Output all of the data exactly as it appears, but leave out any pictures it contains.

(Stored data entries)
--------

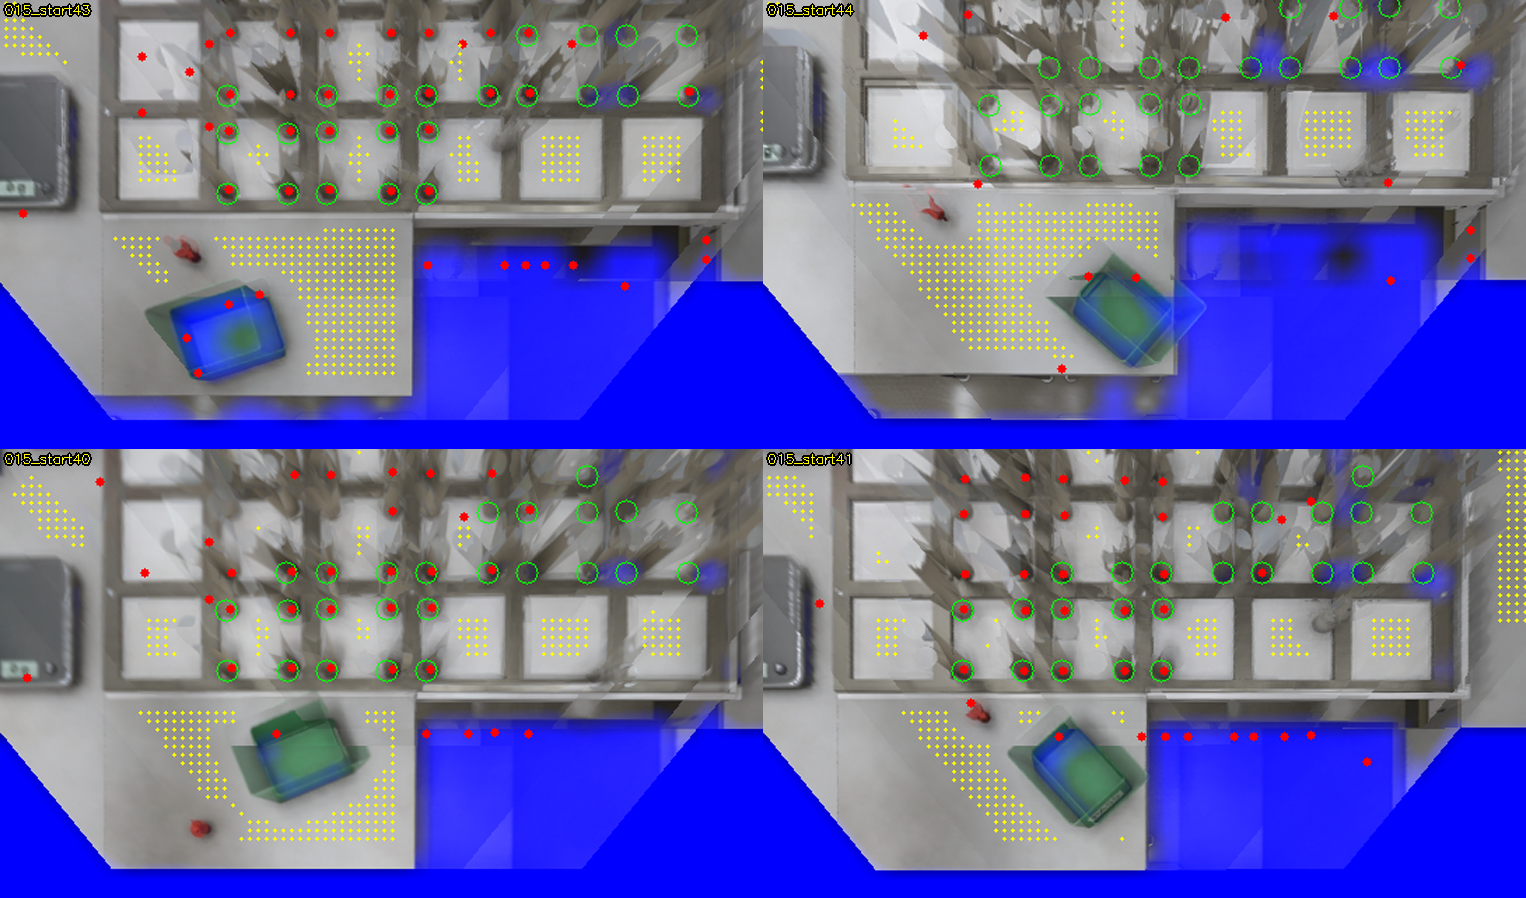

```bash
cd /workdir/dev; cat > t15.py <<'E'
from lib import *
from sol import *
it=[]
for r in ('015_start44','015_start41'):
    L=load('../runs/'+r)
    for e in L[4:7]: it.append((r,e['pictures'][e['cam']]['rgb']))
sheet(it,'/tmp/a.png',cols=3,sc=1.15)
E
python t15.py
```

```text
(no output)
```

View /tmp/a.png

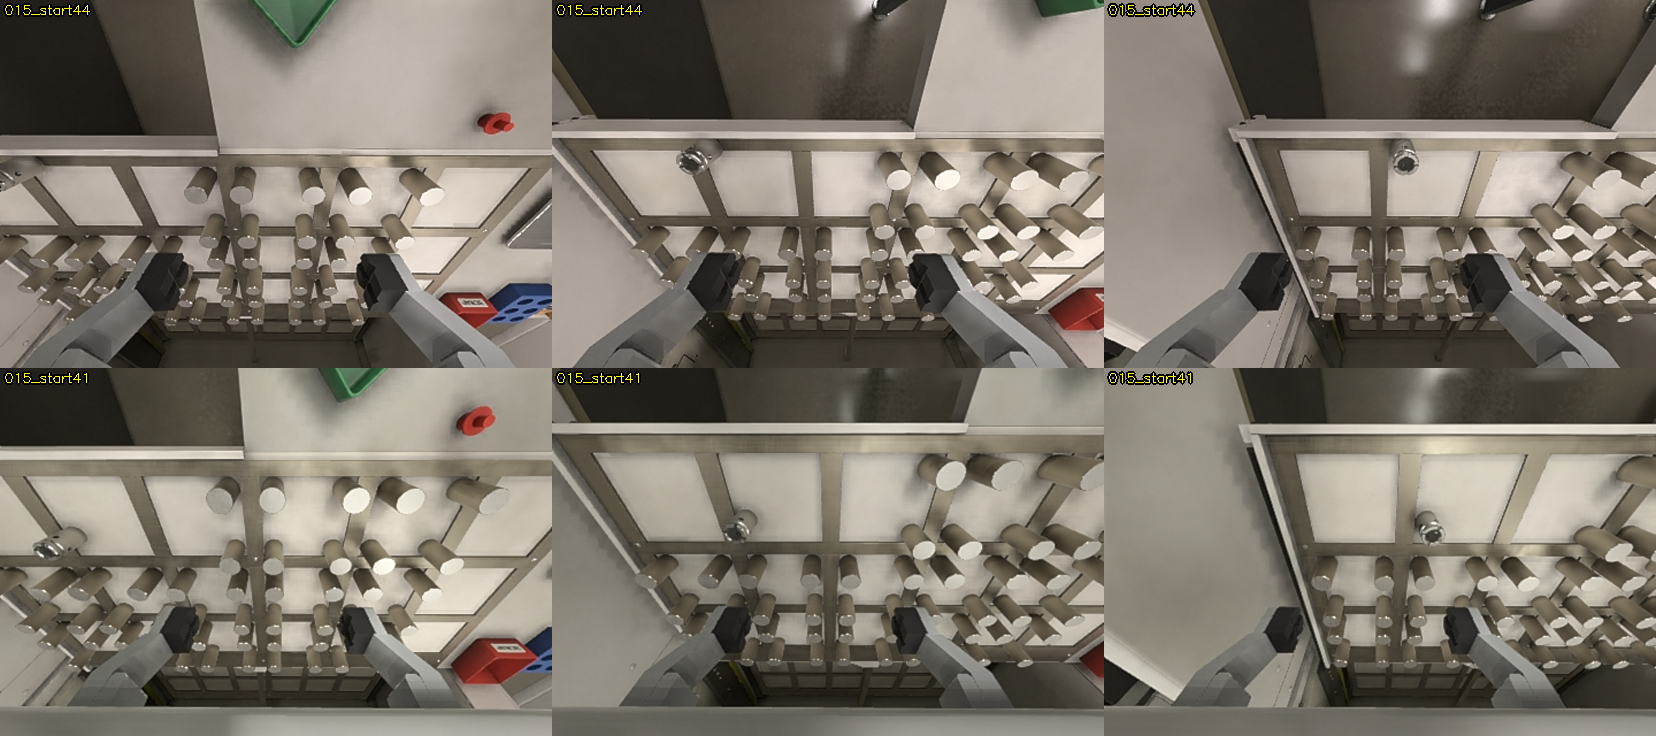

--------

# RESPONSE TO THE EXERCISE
```bash
cd /workdir/dev; cat > t15.py <<'E'
from lib import *
from sol import *
it=[]
for r in ('015_start44','015_start41'):
    L=load('../runs/'+r)
    for e in L[4:7]: it.append((r,e['pictures'][e['cam']]['rgb']))
sheet(it,'/tmp/a.png',cols=3,sc=1.15)
E
python t15.py
```

```text
(no output)
```

View /tmp/a.png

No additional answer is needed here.